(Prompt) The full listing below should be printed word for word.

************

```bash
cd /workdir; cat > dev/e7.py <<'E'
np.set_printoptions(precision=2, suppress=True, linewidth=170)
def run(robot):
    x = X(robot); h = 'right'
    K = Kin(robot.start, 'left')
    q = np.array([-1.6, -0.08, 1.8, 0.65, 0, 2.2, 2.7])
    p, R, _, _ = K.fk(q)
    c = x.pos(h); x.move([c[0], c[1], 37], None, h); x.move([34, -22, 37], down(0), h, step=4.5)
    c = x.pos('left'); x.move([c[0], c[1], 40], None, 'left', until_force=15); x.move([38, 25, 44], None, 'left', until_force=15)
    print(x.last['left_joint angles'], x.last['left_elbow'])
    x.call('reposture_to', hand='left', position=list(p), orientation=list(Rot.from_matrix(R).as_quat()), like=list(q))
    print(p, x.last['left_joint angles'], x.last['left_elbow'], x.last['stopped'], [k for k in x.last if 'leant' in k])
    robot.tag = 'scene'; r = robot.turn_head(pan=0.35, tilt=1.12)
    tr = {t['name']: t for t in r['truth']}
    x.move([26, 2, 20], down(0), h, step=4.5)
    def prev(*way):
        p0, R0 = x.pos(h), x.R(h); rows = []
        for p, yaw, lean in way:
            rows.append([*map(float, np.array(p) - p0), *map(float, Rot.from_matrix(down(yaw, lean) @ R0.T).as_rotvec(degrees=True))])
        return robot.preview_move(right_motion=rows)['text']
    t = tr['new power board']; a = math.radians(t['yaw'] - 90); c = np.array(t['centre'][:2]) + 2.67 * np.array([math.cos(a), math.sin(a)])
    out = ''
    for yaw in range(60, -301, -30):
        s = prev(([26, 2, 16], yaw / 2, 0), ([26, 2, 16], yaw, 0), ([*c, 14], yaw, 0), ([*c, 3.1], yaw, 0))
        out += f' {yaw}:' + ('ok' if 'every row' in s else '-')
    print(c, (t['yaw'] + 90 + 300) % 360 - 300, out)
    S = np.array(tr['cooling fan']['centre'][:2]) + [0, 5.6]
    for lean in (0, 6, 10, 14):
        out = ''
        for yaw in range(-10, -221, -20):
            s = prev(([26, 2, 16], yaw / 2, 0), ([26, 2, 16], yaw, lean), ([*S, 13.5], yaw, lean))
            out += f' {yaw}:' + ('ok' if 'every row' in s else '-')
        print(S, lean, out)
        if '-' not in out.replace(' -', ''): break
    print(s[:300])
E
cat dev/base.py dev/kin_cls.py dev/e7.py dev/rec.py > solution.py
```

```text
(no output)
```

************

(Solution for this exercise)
```bash
cd /workdir; cat > dev/e7.py <<'E'
np.set_printoptions(precision=2, suppress=True, linewidth=170)
def run(robot):
    x = X(robot); h = 'right'
    K = Kin(robot.start, 'left')
    q = np.array([-1.6, -0.08, 1.8, 0.65, 0, 2.2, 2.7])
    p, R, _, _ = K.fk(q)
    c = x.pos(h); x.move([c[0], c[1], 37], None, h); x.move([34, -22, 37], down(0), h, step=4.5)
    c = x.pos('left'); x.move([c[0], c[1], 40], None, 'left', until_force=15); x.move([38, 25, 44], None, 'left', until_force=15)
    print(x.last['left_joint angles'], x.last['left_elbow'])
    x.call('reposture_to', hand='left', position=list(p), orientation=list(Rot.from_matrix(R).as_quat()), like=list(q))
    print(p, x.last['left_joint angles'], x.last['left_elbow'], x.last['stopped'], [k for k in x.last if 'leant' in k])
    robot.tag = 'scene'; r = robot.turn_head(pan=0.35, tilt=1.12)
    tr = {t['name']: t for t in r['truth']}
    x.move([26, 2, 20], down(0), h, step=4.5)
    def prev(*way):
        p0, R0 = x.pos(h), x.R(h); rows = []
        for p, yaw, lean in way:
            rows.append([*map(float, np.array(p) - p0), *map(float, Rot.from_matrix(down(yaw, lean) @ R0.T).as_rotvec(degrees=True))])
        return robot.preview_move(right_motion=rows)['text']
    t = tr['new power board']; a = math.radians(t['yaw'] - 90); c = np.array(t['centre'][:2]) + 2.67 * np.array([math.cos(a), math.sin(a)])
    out = ''
    for yaw in range(60, -301, -30):
        s = prev(([26, 2, 16], yaw / 2, 0), ([26, 2, 16], yaw, 0), ([*c, 14], yaw, 0), ([*c, 3.1], yaw, 0))
        out += f' {yaw}:' + ('ok' if 'every row' in s else '-')
    print(c, (t['yaw'] + 90 + 300) % 360 - 300, out)
    S = np.array(tr['cooling fan']['centre'][:2]) + [0, 5.6]
    for lean in (0, 6, 10, 14):
        out = ''
        for yaw in range(-10, -221, -20):
            s = prev(([26, 2, 16], yaw / 2, 0), ([26, 2, 16], yaw, lean), ([*S, 13.5], yaw, lean))
            out += f' {yaw}:' + ('ok' if 'every row' in s else '-')
        print(S, lean, out)
        if '-' not in out.replace(' -', ''): break
    print(s[:300])
E
cat dev/base.py dev/kin_cls.py dev/e7.py dev/rec.py > solution.py
```

```text
(no output)
```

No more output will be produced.